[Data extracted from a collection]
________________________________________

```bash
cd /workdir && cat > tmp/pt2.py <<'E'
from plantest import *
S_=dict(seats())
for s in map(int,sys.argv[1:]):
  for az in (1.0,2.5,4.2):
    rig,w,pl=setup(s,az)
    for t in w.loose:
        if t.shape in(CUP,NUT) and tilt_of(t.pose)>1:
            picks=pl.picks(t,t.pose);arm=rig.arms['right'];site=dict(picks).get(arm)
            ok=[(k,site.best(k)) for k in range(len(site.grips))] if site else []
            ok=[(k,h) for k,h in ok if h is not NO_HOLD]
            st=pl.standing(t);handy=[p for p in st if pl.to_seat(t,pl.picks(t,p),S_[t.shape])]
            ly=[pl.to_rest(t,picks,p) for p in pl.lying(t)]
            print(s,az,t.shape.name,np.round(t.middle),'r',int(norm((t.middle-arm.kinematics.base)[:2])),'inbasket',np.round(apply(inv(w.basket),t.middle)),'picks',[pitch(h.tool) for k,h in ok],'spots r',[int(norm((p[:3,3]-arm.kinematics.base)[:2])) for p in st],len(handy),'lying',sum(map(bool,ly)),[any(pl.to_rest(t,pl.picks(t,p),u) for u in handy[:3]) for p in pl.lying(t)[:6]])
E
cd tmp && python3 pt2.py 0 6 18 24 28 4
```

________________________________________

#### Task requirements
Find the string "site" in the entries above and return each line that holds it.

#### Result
            picks=pl.picks(t,t.pose);arm=rig.arms['right'];site=dict(picks).get(arm)
            ok=[(k,site.best(k)) for k in range(len(site.grips))] if site else []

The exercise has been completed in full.